One day, she said, Schultz spotted her passing out flyers in the roasting plant and rushed toward her, screaming and red in the face.
Anne Belov was working part-time in the roasting plant and sat on the union negotiating committee. She had always gotten glowing performance reviews, but after Schultz took over, she was suddenly being reprimanded constantly. Belov left the company in 1988.
“You could see the writing on the wall. As the company grew, it was not going to continue to be possible to act on the good faith of the people who controlled all the power,” she said.
Schultz soon swept the union out. In his 1997 book, “Pour Your Heart Into It,” he recalled how a barista who opposed the union began a campaign to decertify it. By 1992, the union no longer represented the stores or the roasting plant. Schultz saw that as a sign that workers trusted him.
“If they had faith in me and my motives, they wouldn’t need a union,” he wrote.
Still, efforts to unionize Starbucks didn’t go away, and the company continued to fight them. Starbucks had to reinstate fired workers or pay to settle labor law violations numerous times in the early 2000s.
Last year, the NLRB found that Starbucks unlawfully retaliated against two Philadelphia baristas who were attempting to unionize. The NLRB said Starbucks monitored the employees’ social media, unlawfully spied on their conversations and ultimately fired them. It ordered Starbucks to stop interfering with workers’ right to organize and offer reinstatement to the two workers.
More recently, on March 15, the NLRB issued a complaint against Starbucks alleging that district and store managers in Phoenix spied on and threatened workers who supported unionizing. The complaint says Starbucks suspended one union supporter and fired another.
Starbucks did not make anyone available to comment.
In a letter to employees in December, Starbucks North America President Rossann Williams said the company will respect the legal process and bargain in good faith. But the company insists its stores function better when it works directly with employees.

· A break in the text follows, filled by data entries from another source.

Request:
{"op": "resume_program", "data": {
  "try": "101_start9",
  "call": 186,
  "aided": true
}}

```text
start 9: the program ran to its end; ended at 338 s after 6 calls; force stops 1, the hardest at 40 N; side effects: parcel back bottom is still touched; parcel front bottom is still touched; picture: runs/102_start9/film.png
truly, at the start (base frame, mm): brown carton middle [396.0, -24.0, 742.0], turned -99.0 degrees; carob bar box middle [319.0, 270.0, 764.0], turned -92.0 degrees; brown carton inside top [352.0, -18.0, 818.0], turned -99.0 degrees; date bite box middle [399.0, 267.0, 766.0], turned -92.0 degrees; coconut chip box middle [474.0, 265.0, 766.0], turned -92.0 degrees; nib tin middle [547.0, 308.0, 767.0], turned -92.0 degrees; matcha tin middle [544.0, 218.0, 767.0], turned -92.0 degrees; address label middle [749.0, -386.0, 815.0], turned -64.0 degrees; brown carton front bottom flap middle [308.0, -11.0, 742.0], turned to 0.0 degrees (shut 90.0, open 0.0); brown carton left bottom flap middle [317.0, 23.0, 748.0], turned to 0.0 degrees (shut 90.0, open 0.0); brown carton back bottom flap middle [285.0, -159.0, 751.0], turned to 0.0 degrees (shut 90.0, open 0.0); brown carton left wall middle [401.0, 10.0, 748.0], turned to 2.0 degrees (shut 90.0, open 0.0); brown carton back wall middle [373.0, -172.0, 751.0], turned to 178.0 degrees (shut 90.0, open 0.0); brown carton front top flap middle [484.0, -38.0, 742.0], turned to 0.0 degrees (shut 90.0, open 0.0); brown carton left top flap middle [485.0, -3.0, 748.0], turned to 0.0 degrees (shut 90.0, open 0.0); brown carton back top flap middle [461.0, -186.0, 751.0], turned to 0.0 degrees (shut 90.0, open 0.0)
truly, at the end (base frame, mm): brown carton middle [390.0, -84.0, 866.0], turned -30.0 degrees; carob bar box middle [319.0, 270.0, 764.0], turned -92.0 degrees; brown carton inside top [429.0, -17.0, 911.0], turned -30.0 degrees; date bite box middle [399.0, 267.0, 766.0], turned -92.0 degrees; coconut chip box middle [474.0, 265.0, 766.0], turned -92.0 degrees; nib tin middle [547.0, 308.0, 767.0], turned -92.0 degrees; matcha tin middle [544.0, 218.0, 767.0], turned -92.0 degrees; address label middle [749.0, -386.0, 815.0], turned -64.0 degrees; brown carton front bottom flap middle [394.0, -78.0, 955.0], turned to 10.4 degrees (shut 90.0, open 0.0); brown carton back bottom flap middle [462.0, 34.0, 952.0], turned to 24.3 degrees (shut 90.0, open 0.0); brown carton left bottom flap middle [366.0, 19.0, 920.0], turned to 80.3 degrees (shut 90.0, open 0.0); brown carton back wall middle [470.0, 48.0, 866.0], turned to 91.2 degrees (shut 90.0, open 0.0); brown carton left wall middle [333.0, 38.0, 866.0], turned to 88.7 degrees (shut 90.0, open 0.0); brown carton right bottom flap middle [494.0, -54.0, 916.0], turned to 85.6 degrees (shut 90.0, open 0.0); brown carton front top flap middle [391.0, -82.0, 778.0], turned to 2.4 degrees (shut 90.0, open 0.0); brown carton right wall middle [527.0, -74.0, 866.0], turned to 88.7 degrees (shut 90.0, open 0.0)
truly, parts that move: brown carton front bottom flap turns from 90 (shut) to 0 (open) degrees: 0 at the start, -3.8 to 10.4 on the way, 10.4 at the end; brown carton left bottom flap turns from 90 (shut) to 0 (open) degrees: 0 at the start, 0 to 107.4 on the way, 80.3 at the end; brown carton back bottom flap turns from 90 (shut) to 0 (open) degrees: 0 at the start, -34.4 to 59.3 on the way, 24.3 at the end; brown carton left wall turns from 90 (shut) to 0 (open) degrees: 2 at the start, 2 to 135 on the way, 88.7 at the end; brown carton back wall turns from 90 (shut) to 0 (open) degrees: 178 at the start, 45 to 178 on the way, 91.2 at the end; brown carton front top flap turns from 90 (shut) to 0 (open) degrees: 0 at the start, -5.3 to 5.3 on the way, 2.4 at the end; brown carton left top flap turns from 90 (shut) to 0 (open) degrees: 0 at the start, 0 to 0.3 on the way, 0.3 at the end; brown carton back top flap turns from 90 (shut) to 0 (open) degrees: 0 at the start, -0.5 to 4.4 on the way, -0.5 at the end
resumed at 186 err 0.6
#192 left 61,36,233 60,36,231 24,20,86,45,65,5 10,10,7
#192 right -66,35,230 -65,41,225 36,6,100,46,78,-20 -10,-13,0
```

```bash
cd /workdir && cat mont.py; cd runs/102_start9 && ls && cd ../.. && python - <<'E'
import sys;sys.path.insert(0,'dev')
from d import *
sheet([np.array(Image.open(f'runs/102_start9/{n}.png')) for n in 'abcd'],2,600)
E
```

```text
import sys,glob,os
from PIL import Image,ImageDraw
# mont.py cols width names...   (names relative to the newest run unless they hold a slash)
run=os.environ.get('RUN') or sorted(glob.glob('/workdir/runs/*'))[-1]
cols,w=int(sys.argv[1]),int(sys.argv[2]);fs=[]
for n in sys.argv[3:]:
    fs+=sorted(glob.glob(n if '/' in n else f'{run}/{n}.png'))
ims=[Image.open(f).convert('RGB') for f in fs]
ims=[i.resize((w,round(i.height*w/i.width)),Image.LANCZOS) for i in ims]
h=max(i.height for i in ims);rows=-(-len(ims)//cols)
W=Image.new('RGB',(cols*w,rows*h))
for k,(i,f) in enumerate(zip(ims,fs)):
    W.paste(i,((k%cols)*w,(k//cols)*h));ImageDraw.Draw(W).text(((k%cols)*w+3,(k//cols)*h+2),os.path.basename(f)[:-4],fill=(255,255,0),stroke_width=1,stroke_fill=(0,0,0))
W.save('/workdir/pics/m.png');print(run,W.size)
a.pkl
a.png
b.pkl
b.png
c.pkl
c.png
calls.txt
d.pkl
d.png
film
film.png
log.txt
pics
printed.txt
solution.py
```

The outcome of the current unionizing effort is unclear. The number of stores that have petitioned for union elections is still only a fraction of Starbucks’ 9,000 company-owned stores in the U.S. And Starbucks has the resources to keep fighting, with annual revenue of $29 billion last year.
But Brisack said this unionizing effort is also stronger than past ones, which were thwarted by high worker turnover and resource-starved unions. Organizers now have the backing of Workers United — an arm of the 2 million-member Service Employees International Union — and a union-friendly president in the White House. Brisack said the pandemic also fueled workers’ outrage.
The climate is also changing. Dan Cornfield, a labor expert and professor of sociology at Vanderbilt, said U.S. polling shows growing public support for unions since the Great Recession. That’s a big difference from the 1980s, when Starbucks first fought back unions.
“By taking an anti-union stand from the Reagan era, they are actually potentially jeopardizing their customer base,” Cornfield said.